I'm sorry, but I'm convinced that the bylaws must be amended before the association can be approved as thematical organisation, for your and Wikimedia projects' benefit.

  1. This point, in particular, must be removed: «operating and financially promoting internet systems for the creation, collection and dissemination of free contents with special emphasis on various international Wikivoyage projects».
  2. The preamble should be adjusted accordingly.
  3. Other parts may be misleading (unless it's just the English translation), like "free information shall be compiled", "So-called Wiki internet systems should be used".
  4. A paragraph should be added saying that Wikivoyage association doesn't own, operate, control or represent in any way wikivoyage.org or its community etc. etc. (you can surely copy from some chapter bylaws). Expect multi-million lawsuits if you don't.

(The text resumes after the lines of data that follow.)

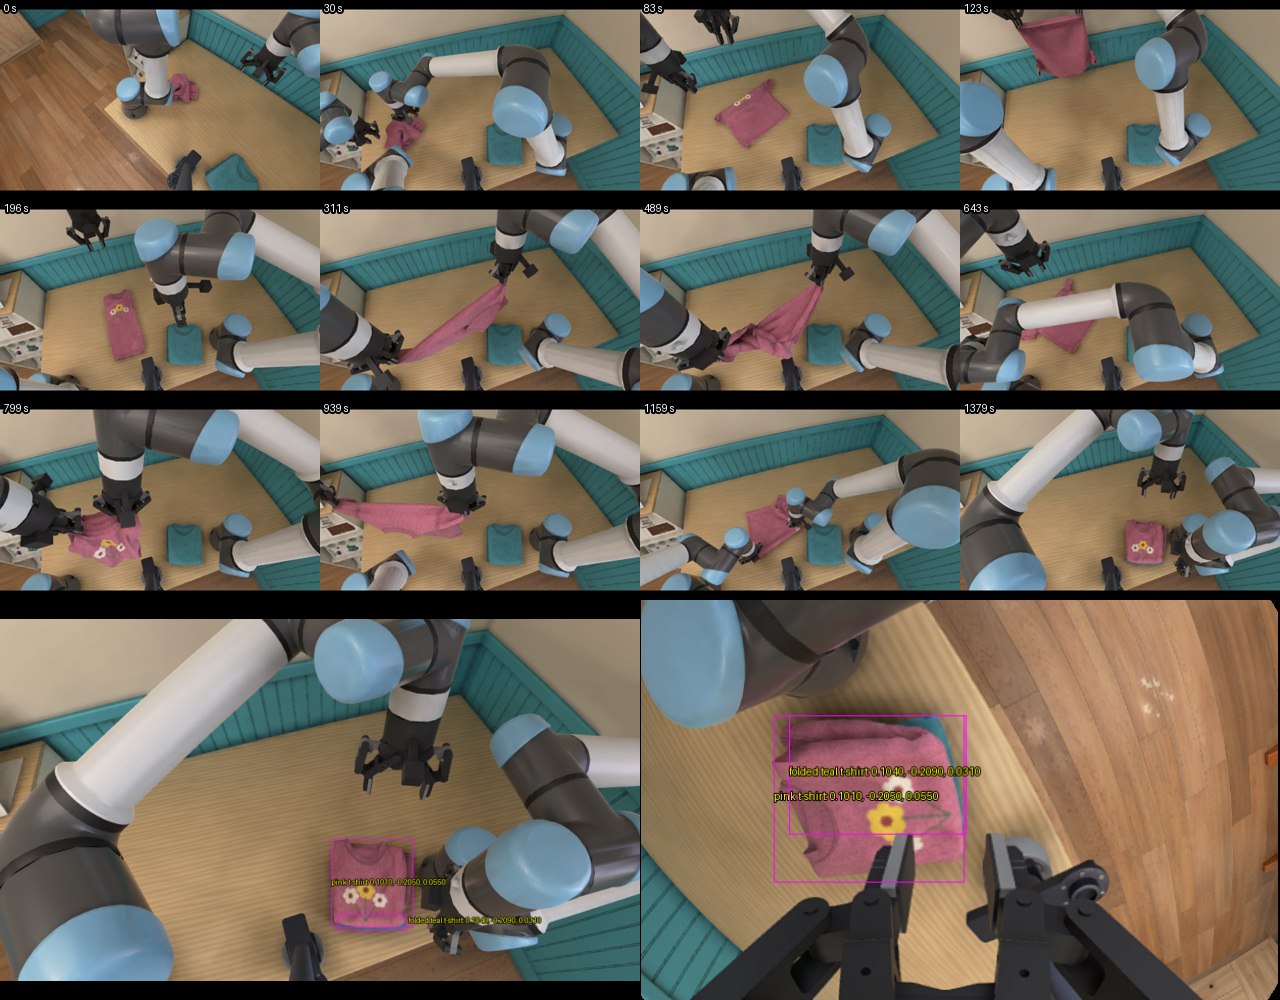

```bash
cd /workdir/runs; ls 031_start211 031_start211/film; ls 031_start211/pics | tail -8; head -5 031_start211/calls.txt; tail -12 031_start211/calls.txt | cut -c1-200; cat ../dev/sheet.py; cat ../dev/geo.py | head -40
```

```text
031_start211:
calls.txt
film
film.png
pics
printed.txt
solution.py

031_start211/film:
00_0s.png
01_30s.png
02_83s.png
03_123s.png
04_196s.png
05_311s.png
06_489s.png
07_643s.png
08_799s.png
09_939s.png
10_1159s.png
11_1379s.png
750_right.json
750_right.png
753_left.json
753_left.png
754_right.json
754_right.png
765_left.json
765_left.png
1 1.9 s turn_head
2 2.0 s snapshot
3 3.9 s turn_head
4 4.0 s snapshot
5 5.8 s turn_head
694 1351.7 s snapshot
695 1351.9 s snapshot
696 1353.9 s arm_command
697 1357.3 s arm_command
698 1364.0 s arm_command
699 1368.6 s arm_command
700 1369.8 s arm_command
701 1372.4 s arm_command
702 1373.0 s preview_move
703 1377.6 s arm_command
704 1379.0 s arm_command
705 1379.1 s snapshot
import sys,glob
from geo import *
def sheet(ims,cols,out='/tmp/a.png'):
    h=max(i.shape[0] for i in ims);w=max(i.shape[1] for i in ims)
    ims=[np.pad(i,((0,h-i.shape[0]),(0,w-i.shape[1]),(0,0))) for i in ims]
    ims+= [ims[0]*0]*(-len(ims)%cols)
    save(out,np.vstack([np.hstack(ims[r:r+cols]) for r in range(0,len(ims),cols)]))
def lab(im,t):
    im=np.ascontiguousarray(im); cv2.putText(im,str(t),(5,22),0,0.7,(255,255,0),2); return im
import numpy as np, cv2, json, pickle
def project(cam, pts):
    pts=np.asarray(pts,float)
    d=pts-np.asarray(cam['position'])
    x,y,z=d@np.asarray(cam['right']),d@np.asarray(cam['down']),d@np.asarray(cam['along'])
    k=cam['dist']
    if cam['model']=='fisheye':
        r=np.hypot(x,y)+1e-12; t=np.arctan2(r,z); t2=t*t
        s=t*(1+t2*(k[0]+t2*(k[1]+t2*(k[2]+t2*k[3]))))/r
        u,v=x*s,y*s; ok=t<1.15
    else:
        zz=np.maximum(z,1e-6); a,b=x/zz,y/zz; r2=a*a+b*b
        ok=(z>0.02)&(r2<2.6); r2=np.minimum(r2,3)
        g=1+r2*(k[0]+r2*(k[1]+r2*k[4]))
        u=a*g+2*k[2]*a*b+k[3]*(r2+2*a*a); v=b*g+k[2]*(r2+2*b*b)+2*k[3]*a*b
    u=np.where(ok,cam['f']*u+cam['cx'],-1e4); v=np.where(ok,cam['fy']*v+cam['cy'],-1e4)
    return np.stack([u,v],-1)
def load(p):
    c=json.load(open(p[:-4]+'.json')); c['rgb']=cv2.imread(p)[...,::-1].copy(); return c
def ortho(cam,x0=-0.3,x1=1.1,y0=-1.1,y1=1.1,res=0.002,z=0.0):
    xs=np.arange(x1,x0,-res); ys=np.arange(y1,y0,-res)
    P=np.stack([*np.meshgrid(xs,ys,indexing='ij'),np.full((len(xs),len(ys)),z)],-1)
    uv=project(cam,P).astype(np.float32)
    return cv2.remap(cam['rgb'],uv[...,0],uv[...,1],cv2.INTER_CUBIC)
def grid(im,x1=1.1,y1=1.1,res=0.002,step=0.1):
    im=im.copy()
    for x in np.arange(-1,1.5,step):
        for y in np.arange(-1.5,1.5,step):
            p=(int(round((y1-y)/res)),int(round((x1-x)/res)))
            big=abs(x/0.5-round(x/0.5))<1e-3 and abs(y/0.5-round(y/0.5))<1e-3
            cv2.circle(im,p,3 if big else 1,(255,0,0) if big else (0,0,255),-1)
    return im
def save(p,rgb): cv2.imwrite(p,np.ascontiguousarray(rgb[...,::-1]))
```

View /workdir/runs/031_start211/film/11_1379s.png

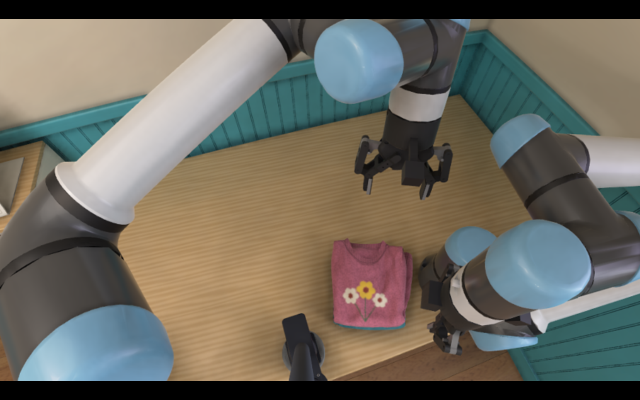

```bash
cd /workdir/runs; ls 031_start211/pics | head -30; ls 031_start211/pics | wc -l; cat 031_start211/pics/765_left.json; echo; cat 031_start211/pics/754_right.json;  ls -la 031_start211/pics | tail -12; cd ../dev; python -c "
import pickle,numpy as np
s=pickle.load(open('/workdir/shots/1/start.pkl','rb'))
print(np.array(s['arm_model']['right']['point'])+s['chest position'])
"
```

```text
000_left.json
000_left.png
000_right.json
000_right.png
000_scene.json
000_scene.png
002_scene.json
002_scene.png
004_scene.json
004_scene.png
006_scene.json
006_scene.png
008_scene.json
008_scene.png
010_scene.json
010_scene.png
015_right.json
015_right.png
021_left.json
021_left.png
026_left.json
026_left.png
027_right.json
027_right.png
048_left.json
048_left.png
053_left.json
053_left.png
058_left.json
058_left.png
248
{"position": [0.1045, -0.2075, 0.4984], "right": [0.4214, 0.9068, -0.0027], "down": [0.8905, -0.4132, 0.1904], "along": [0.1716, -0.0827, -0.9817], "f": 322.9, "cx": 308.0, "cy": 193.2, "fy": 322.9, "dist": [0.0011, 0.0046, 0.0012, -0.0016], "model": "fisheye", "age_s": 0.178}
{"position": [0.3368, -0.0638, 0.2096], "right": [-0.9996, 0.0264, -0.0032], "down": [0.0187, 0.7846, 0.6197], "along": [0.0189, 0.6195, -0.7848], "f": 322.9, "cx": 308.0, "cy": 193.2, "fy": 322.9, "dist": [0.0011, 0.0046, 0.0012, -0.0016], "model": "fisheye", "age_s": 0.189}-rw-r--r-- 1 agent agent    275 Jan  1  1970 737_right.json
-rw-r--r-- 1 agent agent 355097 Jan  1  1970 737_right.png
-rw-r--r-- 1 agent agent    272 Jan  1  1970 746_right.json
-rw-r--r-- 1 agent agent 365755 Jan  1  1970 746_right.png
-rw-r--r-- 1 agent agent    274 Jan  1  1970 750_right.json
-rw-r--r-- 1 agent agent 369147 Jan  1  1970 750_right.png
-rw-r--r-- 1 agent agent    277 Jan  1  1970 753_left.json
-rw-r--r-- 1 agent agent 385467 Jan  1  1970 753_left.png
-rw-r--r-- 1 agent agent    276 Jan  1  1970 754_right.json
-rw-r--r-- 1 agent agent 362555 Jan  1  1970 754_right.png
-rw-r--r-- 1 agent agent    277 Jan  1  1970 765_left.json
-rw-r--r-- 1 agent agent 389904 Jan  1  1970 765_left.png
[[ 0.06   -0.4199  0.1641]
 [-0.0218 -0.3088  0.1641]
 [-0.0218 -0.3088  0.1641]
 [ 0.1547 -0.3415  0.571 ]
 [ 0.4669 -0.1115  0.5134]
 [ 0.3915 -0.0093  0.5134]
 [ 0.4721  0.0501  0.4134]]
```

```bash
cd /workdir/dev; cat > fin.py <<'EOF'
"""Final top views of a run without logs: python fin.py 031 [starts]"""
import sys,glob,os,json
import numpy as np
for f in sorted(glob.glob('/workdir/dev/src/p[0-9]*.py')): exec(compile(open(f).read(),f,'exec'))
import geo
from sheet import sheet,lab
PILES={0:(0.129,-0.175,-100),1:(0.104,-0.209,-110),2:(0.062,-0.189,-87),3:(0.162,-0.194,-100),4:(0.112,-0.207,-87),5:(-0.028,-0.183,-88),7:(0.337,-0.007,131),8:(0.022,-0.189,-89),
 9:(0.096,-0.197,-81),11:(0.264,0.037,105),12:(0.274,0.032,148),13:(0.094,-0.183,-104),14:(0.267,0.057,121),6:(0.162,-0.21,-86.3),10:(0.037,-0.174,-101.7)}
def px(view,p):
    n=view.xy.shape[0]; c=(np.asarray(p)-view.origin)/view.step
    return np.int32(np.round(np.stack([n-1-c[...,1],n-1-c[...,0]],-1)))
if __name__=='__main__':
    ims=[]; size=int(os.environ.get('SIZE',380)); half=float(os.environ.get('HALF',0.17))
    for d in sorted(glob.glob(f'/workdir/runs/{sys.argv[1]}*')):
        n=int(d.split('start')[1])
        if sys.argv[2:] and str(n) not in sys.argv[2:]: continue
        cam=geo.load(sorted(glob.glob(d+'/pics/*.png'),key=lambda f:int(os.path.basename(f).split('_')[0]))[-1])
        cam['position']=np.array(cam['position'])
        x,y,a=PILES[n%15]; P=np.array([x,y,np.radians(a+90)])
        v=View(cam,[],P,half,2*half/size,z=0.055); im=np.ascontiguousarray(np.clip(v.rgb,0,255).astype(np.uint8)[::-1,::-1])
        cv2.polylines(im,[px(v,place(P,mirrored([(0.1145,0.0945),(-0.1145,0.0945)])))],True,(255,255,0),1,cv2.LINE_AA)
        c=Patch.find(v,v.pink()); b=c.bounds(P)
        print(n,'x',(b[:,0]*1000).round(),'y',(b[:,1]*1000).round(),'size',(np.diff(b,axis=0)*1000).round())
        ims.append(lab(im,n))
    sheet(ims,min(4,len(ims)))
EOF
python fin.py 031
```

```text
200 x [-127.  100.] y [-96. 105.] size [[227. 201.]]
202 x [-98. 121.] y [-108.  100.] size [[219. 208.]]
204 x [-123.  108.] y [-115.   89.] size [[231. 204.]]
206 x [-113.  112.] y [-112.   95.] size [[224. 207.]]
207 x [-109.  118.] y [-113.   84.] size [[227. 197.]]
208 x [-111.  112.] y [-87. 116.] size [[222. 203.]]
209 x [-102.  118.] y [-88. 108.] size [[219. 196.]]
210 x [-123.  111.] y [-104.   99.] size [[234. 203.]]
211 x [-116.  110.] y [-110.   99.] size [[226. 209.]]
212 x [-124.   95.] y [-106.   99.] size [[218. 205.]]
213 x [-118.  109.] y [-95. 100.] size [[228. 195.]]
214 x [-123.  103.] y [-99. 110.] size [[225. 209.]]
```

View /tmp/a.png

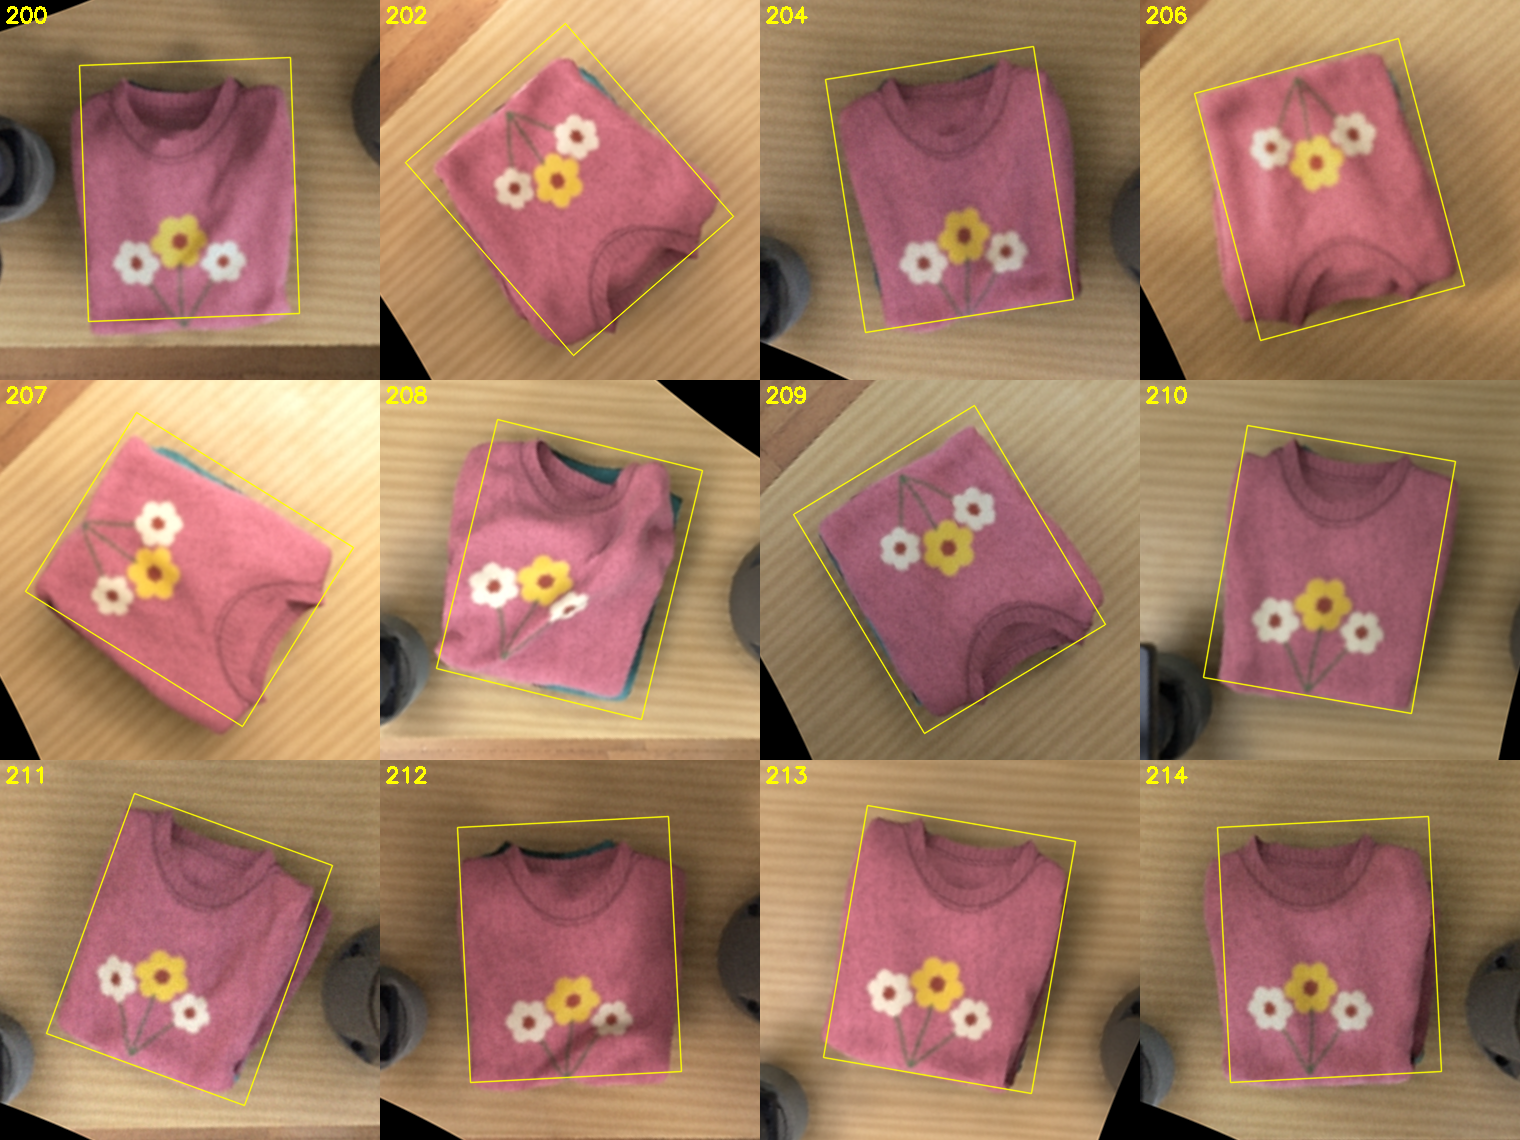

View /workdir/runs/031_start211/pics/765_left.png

--Nemo 20:01, 10 March 2013 (UTC)[reply]

Not sure if I understand the reason behind your suggested changes (e.g. #1 is the same wording as in WM-DE's bylaws). Would be great if you could clarify. -- Arne (akl) (talk) 14:48, 15 March 2013 (UTC)[reply]
Probably a language problem, but the bylaws must not imply in any way that you operate (run, host, control, own, ...) the wikivoyage.org site. As for the last point, perhaps it's not in WMDE's bylaws because they were the first chapter, but e.g. WMIT (third) already has it and the wording has improved with time. --Nemo 08:36, 19 March 2013 (UTC)[reply]

Geographical scope[edit]

It would also be nice that the purpose be expanded and clarified to explain how the association intends to pursue its goals. Consequently, you could define and explain what geographical scope you actually need and why. It's currently nominally global, but in practice quite local, if I'm not mistaken: does the association really want to expand its activities beyond the German (and Italian) language world population (and Wikivoyage), now that wikivoyage.org was expanded? If yes, it would be interesting e.g. to know if the German law allows you to hold assembly in any place of the world. --Nemo 20:01, 10 March 2013 (UTC)[reply]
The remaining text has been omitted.